Security Clearance Problem – Bad Credit Stories
Can your bad credit effect a background check or security clearance at work?Over 4 million people hold top secret security clearance. Some are in the military, others are contractors who work with sensitive information for the federal government. The ability to get a security clearance is a requirement for many jobs; and, the increasing prevalence of bad credit is threatening many people’s eligibility.
The Dangers of Debt
High levels of debt or a poor history of repayment can keep you from getting a security clearance or, if you already have one, put your status in danger. There’s no specific number as far as credit score or amount of debt that will rule you ineligible; these decisions are made on a case by case basis. Also, unsecured debt like credit cards is handled differently than secured debt like home loans. But, experts say that, as unsecured debt levels head toward 50% of your annual, your chances of getting or maintaining clearance drop.
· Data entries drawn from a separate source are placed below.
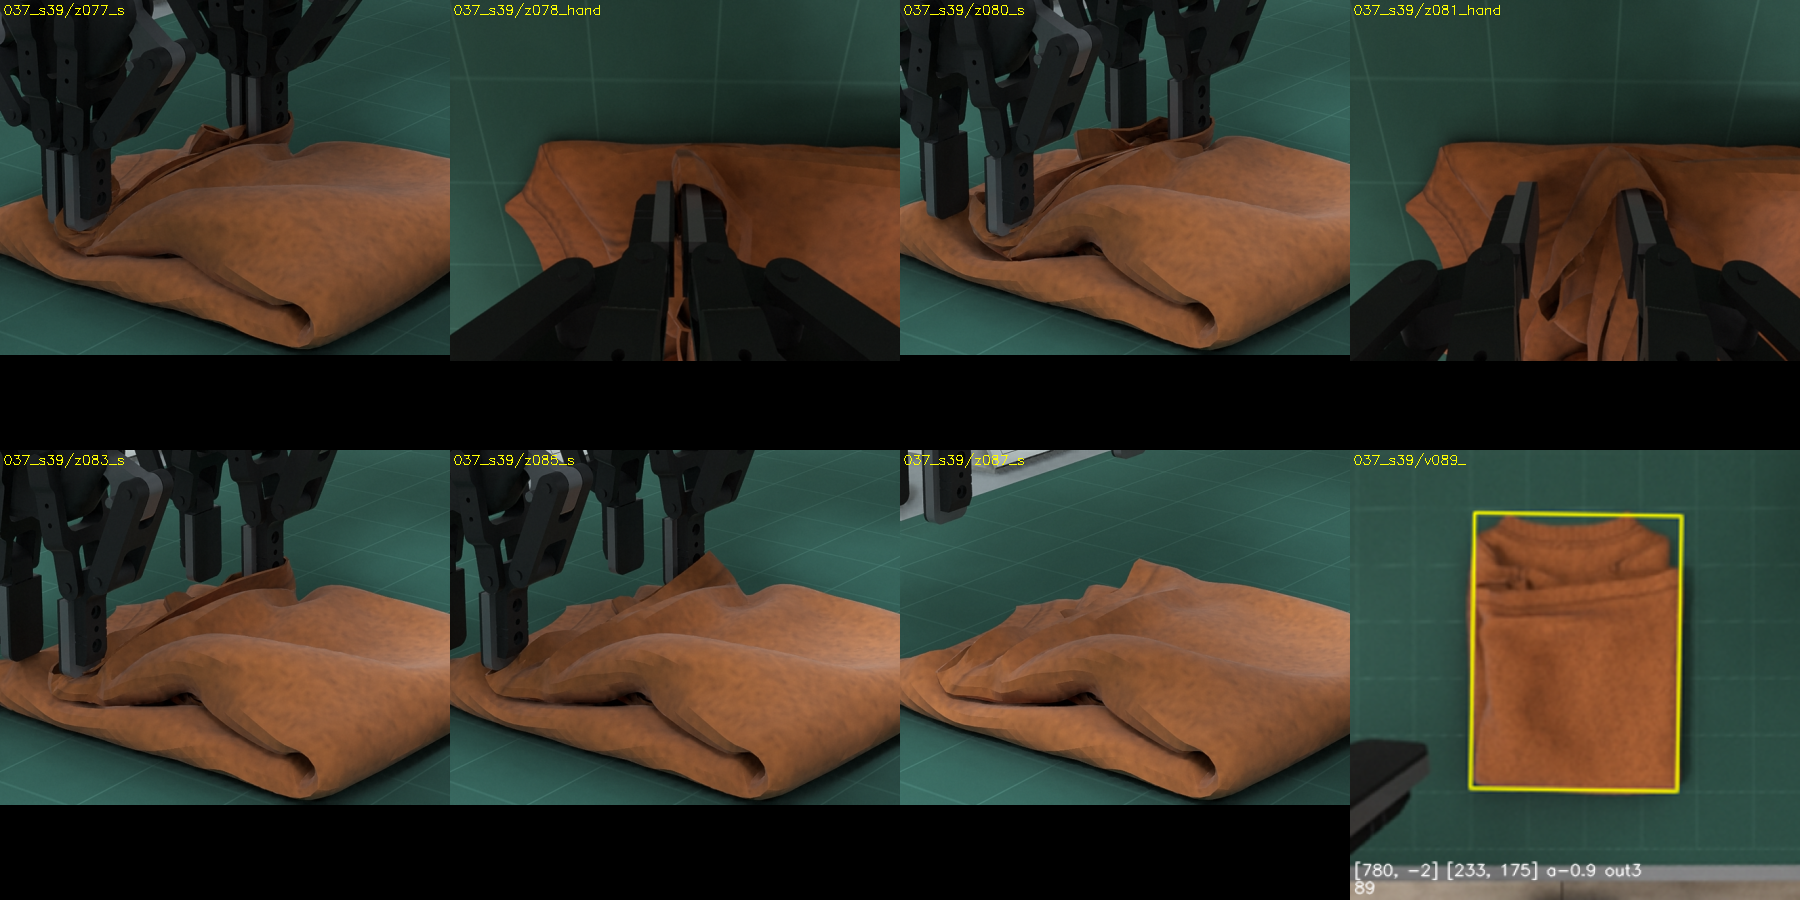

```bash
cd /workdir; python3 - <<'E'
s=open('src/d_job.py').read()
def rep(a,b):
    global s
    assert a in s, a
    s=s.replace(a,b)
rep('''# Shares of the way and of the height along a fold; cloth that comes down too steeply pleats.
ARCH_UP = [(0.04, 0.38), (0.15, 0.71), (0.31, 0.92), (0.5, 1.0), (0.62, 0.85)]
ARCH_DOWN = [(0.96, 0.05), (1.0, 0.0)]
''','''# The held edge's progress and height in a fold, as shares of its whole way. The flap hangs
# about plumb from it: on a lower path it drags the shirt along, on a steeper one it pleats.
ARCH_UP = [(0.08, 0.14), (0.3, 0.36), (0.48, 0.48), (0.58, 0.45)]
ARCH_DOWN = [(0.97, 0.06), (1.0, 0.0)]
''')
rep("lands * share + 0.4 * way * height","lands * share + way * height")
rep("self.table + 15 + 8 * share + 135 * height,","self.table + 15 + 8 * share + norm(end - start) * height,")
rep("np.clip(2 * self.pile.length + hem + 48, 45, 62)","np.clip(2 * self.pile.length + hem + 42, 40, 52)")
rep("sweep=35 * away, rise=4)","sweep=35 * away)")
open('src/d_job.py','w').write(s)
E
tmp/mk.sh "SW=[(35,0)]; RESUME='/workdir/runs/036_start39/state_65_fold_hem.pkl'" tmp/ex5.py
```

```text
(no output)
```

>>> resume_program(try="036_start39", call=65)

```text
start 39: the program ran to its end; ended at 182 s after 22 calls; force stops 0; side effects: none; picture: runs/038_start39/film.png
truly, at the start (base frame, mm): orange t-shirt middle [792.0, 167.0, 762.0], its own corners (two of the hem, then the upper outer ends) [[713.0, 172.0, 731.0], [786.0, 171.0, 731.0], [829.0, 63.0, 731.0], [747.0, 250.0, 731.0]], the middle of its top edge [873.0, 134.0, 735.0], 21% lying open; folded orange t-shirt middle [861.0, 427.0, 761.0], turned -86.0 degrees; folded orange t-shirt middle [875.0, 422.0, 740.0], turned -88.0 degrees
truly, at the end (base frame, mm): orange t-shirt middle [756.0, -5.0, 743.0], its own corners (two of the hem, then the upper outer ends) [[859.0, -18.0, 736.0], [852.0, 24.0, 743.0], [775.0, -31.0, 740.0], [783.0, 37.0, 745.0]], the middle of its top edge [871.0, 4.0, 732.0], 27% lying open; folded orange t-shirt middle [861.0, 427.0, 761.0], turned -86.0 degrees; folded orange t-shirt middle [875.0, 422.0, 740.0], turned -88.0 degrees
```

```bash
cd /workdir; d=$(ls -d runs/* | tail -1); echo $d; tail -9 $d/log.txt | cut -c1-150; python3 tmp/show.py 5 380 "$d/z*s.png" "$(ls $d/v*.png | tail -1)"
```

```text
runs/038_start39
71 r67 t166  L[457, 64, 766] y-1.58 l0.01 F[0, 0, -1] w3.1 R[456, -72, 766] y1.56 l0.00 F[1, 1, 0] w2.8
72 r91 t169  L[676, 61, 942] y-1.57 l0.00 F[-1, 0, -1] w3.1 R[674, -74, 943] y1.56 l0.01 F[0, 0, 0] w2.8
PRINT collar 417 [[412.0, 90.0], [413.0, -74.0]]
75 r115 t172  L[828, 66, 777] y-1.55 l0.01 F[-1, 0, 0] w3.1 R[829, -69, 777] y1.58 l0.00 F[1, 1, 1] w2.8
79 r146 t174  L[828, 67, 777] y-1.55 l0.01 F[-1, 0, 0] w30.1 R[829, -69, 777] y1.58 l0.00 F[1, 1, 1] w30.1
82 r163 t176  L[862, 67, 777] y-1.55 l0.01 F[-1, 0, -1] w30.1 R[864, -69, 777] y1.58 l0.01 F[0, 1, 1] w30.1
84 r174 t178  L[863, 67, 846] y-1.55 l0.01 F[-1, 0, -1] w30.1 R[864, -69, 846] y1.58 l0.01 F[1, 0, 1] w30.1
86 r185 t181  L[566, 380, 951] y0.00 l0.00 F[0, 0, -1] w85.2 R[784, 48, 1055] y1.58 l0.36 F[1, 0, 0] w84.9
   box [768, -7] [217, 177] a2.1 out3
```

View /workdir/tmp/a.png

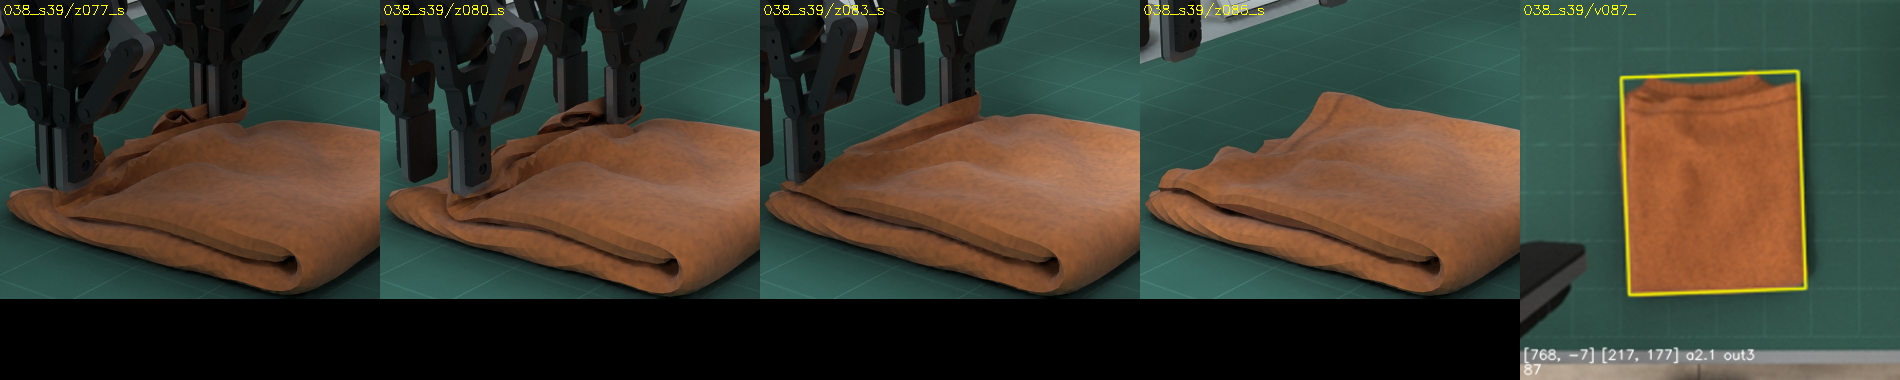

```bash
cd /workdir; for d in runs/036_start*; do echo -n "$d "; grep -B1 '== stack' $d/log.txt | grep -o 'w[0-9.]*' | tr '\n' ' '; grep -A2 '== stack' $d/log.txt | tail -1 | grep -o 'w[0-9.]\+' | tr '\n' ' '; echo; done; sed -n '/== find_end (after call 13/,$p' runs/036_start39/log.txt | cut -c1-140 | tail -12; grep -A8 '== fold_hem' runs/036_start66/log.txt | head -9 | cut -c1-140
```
The reason for this is that those with high debt are considered more vulnerable. The chances of someone with paralyzingly high debt accepting bribes in exchange for information, for instance, are far higher than the risks with someone who is financially secure.
The Whole Person Approach
If you are in the military or if you work with government contracts, a security clearance may be necessary to move up in your career. A lack of eligibility can keep you off plum assignments or stagnate you and make it impossible to get promoted.
Luckily, credit and debt are not the only factors that are considered when you apply for a security clearance. During the adjudicative process, when your history is being considered, they will consider a wide range of information about your personal history. If you have black marks on your credit like a foreclosure or bankruptcy, they will take into account how recent the issue was, and what your behavior has been like since the occurrence.
How to Protect Your Clearance
If a security clearance is something that you will require at some point in your career, it’s important to protect your credit as much as possible. Do not use credit cards to extend your spending capabilities; instead, charge small amounts each month and pay it off regularly. Be conscientious about paying your bills on time.
And, remember that those who make decisions about clearances know that people in the military or in security contracting are vulnerable to the same financial hiccups everyone else is. Frequent moving means that you can wind up upside down on a house. A spouse’s lay-off can cause temporary financial issues. If you are honest about any potential problems and dedicated to improving your credit record, it can go a long way toward improving your odds of getting the clearance you need to move up in your career.